Advertisement

Donald Nixon Says Cuba Sought Drug He, Vesco Tested : Intrigue: He claims he and the fugitive financier were held because authorities coveted their ‘miracle’ medicine.

Share
TIMES STAFF WRITER

President Richard Nixon’s nephew, Donald Nixon, who was held under house arrest in Havana while Cuban officials investigated his ties to fugitive financier Robert Vesco, said Wednesday he believes that authorities may have been after a “miracle drug” that he and Vesco were testing.

Nixon, 49, said he had been working through Vesco with the Cuban government for three years to test a spinoff of the controversial anti-AIDS drug Viroxan, a citronella-based substance that Nixon believes cured his wife of breast cancer and arthritis. Nixon was detained for 30 days in a Havana hotel room. Although Cuban authorities did not arrest him, they did not give him permission to leave until Sunday.

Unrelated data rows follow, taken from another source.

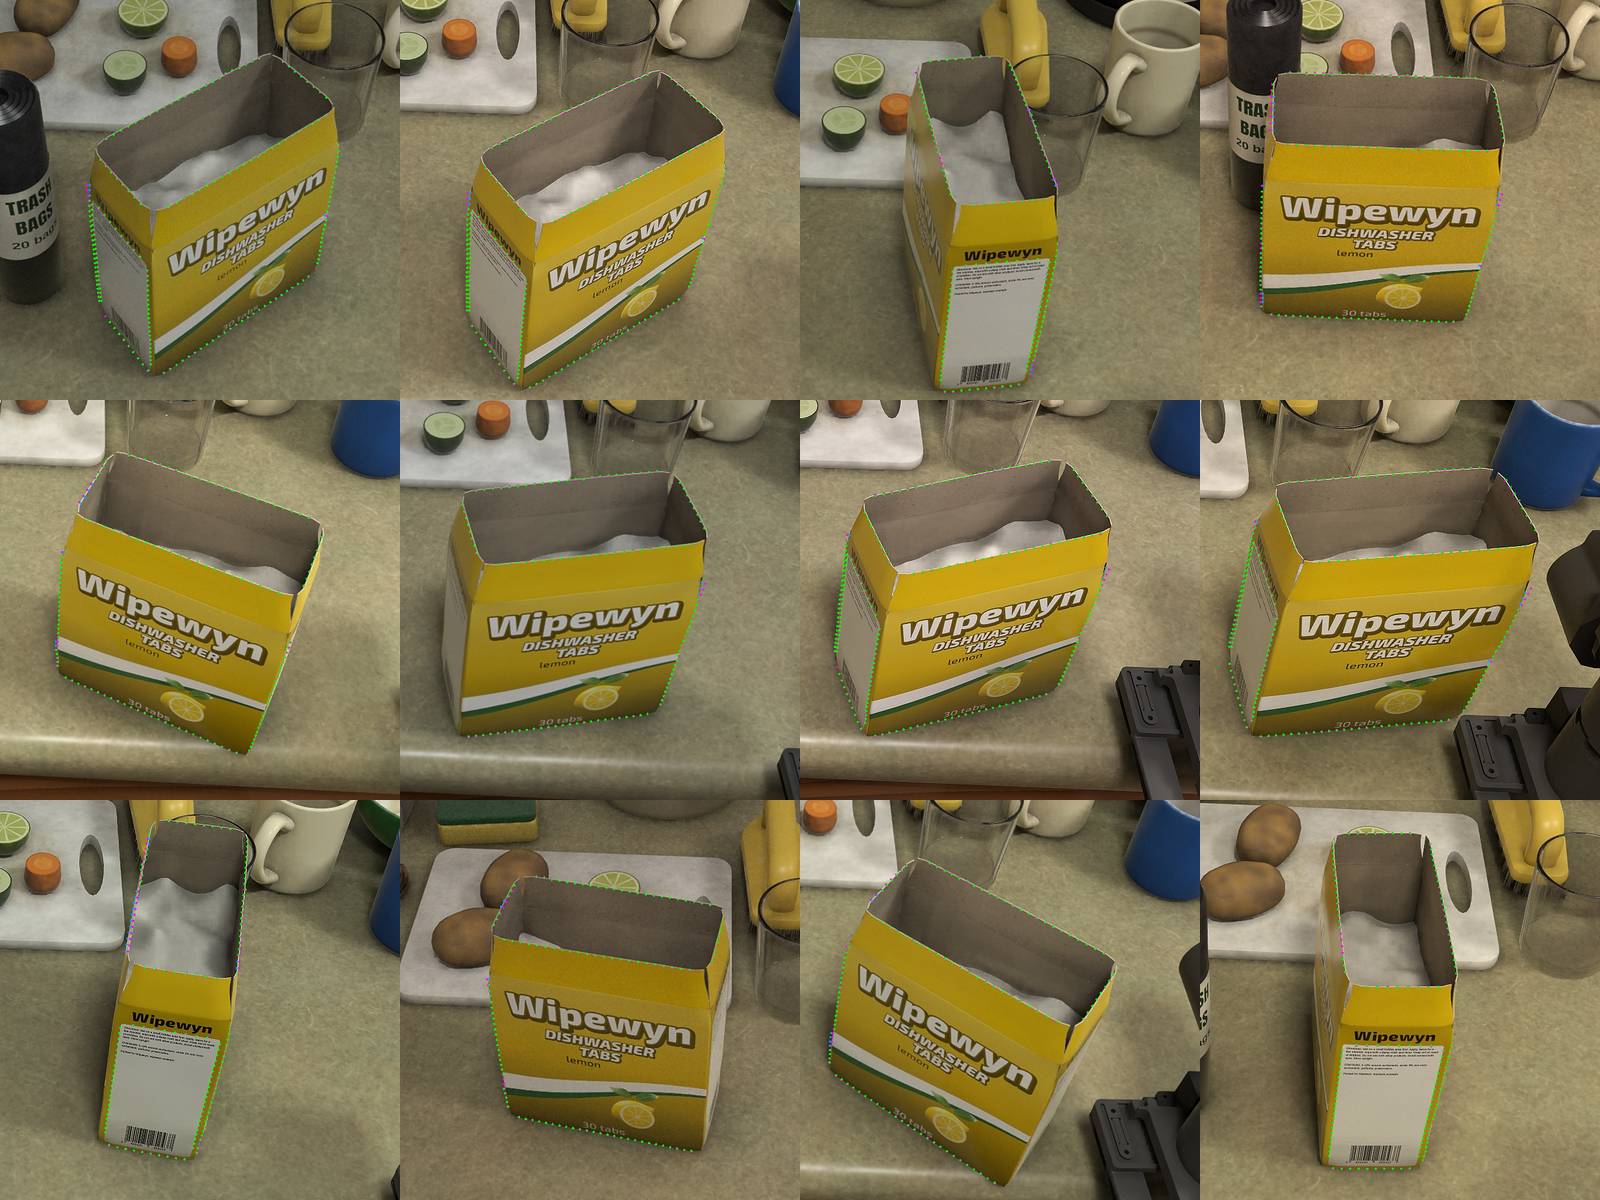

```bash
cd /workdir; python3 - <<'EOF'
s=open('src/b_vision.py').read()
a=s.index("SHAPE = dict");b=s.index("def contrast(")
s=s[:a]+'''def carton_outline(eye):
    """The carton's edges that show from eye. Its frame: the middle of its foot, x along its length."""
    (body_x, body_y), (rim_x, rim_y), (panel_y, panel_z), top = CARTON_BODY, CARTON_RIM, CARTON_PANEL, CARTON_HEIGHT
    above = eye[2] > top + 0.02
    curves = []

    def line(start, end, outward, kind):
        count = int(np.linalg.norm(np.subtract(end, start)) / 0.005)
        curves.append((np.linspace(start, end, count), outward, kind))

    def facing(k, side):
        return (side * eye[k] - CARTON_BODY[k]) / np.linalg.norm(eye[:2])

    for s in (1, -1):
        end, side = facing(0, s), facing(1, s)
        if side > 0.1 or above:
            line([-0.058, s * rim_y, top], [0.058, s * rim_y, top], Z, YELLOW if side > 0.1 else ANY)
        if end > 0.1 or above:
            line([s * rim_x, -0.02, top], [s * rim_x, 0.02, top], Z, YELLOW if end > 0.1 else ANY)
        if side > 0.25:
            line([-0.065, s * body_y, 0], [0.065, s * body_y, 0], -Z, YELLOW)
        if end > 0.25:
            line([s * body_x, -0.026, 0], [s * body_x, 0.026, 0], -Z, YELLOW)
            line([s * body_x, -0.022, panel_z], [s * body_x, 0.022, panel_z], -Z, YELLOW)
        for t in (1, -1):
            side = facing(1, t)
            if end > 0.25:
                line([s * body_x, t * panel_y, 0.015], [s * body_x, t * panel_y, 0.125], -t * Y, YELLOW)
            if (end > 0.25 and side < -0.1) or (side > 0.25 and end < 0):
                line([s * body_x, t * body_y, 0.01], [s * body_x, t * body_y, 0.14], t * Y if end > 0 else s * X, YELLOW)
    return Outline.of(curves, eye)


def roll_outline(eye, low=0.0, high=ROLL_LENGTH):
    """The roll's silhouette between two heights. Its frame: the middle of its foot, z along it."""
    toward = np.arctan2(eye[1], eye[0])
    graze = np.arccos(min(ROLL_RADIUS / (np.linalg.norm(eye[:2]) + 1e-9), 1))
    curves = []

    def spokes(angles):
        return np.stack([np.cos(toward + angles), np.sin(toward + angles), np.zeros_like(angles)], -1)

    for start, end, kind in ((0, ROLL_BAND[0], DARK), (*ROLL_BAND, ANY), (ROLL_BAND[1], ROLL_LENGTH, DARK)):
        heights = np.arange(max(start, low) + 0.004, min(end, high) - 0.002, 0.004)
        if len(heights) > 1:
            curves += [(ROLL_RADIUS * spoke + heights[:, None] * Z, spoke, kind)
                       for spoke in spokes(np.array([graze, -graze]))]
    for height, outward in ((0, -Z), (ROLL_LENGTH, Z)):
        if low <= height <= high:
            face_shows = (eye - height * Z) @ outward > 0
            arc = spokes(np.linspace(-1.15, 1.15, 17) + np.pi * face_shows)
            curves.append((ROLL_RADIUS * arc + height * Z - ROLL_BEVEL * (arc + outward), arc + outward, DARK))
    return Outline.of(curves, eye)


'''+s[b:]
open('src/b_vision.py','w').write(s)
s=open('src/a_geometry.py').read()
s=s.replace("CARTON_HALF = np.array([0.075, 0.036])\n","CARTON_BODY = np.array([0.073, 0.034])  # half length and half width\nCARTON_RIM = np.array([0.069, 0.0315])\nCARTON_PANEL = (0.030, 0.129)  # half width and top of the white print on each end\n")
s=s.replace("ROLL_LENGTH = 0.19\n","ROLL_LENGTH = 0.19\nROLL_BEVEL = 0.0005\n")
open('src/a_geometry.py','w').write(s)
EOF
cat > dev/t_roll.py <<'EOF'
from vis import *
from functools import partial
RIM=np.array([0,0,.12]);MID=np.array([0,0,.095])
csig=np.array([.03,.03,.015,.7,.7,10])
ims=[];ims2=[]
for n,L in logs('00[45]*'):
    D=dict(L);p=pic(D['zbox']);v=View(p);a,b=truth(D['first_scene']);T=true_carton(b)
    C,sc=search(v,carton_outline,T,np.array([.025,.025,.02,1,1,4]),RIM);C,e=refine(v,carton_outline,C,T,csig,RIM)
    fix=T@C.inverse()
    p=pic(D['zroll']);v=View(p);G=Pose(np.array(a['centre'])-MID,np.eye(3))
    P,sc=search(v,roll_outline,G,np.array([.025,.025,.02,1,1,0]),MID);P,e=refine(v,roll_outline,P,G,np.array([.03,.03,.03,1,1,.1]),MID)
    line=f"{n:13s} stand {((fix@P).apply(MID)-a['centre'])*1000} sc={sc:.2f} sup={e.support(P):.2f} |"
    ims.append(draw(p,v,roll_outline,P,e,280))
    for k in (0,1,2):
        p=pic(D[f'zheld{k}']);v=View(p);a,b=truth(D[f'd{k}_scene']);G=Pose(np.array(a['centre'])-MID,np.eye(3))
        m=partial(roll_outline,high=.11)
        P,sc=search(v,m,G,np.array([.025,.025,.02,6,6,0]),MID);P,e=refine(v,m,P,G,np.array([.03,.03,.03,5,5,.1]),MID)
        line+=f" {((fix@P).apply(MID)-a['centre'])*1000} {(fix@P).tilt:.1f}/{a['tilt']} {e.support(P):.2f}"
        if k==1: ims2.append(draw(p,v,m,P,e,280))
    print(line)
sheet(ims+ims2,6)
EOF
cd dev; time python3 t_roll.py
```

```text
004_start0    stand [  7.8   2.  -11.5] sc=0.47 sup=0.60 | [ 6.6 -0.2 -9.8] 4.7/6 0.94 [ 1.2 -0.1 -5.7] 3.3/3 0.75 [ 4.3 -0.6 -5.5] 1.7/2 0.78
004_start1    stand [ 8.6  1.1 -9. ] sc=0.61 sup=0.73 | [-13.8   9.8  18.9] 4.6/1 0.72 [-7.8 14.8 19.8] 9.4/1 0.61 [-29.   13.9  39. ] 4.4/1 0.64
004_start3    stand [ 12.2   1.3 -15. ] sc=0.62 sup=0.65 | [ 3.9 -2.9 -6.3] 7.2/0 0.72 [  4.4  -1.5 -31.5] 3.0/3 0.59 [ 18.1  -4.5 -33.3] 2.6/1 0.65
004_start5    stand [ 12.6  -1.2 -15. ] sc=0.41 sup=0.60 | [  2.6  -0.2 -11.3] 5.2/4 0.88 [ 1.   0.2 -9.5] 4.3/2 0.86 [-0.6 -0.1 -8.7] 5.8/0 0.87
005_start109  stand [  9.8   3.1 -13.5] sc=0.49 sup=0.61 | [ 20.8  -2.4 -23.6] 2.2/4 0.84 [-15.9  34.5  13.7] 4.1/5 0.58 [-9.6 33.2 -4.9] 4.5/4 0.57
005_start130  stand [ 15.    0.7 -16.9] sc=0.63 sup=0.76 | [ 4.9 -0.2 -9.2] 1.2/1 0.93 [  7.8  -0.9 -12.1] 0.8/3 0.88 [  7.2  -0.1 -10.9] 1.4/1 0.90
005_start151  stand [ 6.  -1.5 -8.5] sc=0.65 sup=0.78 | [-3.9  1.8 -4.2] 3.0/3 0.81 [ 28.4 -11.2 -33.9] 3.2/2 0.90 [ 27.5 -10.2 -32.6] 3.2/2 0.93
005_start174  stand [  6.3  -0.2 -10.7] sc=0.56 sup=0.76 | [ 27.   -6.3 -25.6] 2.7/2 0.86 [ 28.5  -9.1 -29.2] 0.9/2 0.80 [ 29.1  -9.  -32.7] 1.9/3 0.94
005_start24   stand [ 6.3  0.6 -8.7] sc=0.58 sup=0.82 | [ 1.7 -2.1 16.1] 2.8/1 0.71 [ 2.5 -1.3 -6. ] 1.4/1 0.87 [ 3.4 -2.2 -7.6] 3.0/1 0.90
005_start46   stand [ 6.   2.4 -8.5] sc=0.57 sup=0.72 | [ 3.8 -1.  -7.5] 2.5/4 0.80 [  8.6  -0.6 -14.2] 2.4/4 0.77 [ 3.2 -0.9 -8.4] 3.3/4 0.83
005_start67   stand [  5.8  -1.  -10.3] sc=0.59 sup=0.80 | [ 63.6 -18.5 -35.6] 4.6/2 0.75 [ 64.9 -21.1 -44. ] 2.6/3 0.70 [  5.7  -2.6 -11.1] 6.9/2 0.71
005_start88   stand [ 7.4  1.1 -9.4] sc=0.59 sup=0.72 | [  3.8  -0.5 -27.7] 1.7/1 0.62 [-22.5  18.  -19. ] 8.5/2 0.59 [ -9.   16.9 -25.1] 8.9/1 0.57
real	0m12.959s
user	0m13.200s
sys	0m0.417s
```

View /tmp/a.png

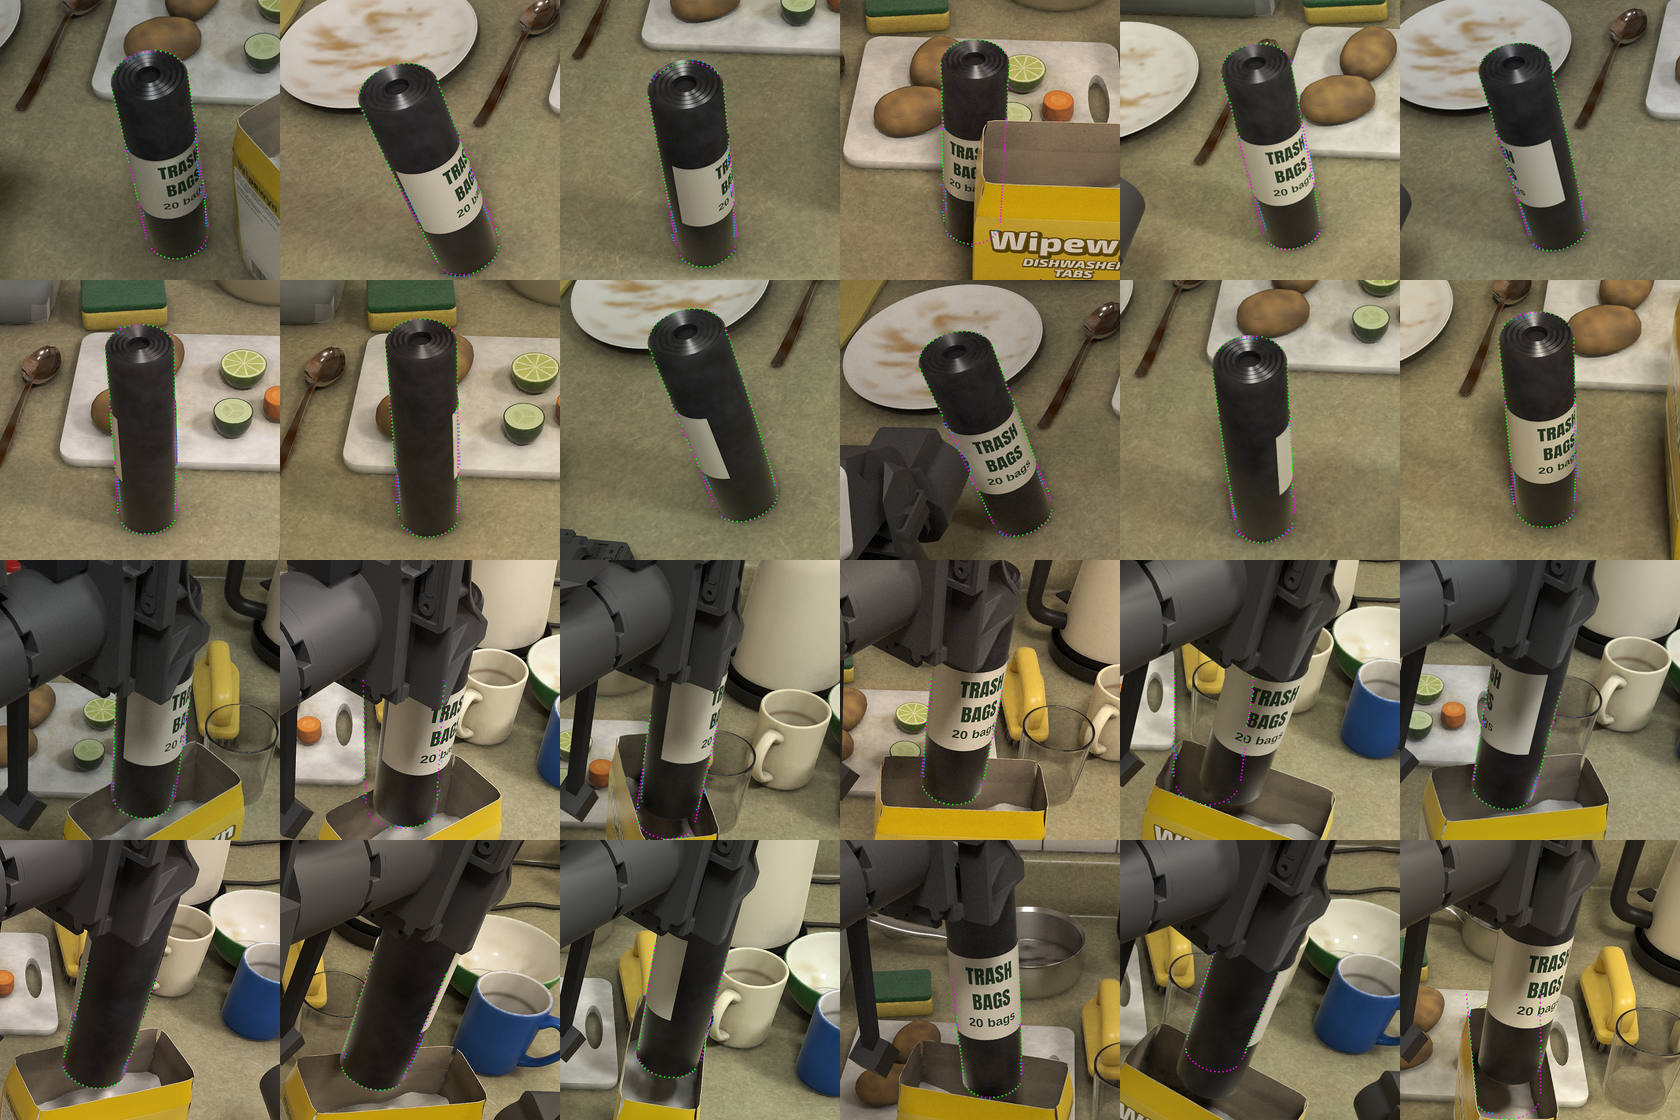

At a news conference at his attorney’s office in Irvine, Nixon said he was detained on May 31, the same day that Vesco was arrested on charges of being a foreign agent. Nixon had been a guest living in Vesco’s Havana home and was in a venture with Vesco to develop an “immune adjuvant” drug to combat AIDS and other illnesses.

Advertisement

“After three years of creating the basic elements for double-blind clinical trials in humans in six countries, as well as completion of Cuba’s research, [Cuban laboratories] were able to produce the product at relatively low cost,” Nixon said in a prepared statement. “However, interestingly enough, two weeks after the purest material was produced, the people from counterintelligence came into Vesco’s home and immediately took him away.”

Nixon said he does not believe that Vesco was a foreign agent. Vesco “had nowhere to go,” Nixon said. “There was no reason for him to break the law.”

Nixon’s theory is one of the first set forth outside of Cuba to explain why the Cuban government would arrest the 59-year-old Vesco after allowing him to live in the country for 12 years. Vesco fled the United States for Costa Rica in 1972 after the Securities and Exchange Commission charged that Vesco had diverted more than $220 million from four mutual funds.

Local experts doubted that the anti-AIDS drug could be, as Nixon puts it, “a medical breakthrough.” “I am open-minded,” said Dr. Donald Forthal, an infectious diseases expert and assistant professor of medicine at UC Irvine, “but am skeptical about this.”

The drug’s predecessor, Viroxan, was widely criticized after its inventor, an Orange County physician, administered the drug to AIDS patients. Although touted as a cure, the homemade substance hastened the deaths of at least two AIDS patients, according to state medical officials. The physician, Stephen Herman, agreed to surrender his medical license in 1991 after state prosecutors agreed to drop civil charges of gross negligence, incompetence, dishonesty and other offenses, according to his attorney.